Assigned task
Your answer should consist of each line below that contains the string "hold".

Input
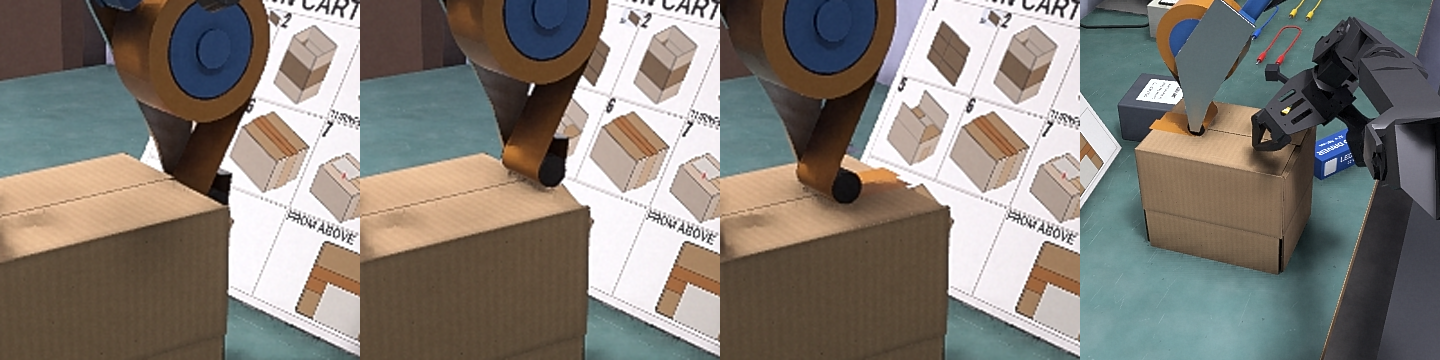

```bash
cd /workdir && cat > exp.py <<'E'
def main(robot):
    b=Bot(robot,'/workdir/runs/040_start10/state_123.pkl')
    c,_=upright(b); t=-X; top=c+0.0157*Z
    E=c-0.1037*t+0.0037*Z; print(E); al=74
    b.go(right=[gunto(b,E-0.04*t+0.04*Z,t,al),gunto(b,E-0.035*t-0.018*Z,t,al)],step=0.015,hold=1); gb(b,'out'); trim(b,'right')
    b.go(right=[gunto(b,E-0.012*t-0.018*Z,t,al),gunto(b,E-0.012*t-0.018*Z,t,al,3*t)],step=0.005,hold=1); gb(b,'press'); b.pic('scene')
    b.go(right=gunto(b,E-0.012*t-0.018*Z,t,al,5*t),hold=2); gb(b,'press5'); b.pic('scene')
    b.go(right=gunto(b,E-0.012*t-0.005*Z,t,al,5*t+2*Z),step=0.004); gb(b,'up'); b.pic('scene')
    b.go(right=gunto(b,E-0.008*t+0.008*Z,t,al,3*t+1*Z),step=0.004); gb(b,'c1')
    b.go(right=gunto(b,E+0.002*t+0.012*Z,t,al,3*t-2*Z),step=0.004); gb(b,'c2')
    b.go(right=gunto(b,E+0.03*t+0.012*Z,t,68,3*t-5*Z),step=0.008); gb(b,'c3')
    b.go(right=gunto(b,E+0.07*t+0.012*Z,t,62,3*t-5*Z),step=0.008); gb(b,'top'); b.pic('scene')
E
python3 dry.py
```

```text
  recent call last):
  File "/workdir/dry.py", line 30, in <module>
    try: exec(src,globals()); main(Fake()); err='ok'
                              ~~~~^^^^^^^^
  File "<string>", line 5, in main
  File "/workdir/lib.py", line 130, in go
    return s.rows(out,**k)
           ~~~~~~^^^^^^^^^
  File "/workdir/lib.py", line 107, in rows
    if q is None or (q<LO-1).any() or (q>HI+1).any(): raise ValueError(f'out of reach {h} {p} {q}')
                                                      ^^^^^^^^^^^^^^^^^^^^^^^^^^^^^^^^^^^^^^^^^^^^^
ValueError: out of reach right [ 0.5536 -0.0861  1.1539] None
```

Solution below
    b.go(right=[gunto(b,E-0.04*t+0.04*Z,t,al),gunto(b,E-0.035*t-0.018*Z,t,al)],step=0.015,hold=1); gb(b,'out'); trim(b,'right')
    b.go(right=[gunto(b,E-0.012*t-0.018*Z,t,al),gunto(b,E-0.012*t-0.018*Z,t,al,3*t)],step=0.005,hold=1); gb(b,'press'); b.pic('scene')
    b.go(right=gunto(b,E-0.012*t-0.018*Z,t,al,5*t),hold=2); gb(b,'press5'); b.pic('scene')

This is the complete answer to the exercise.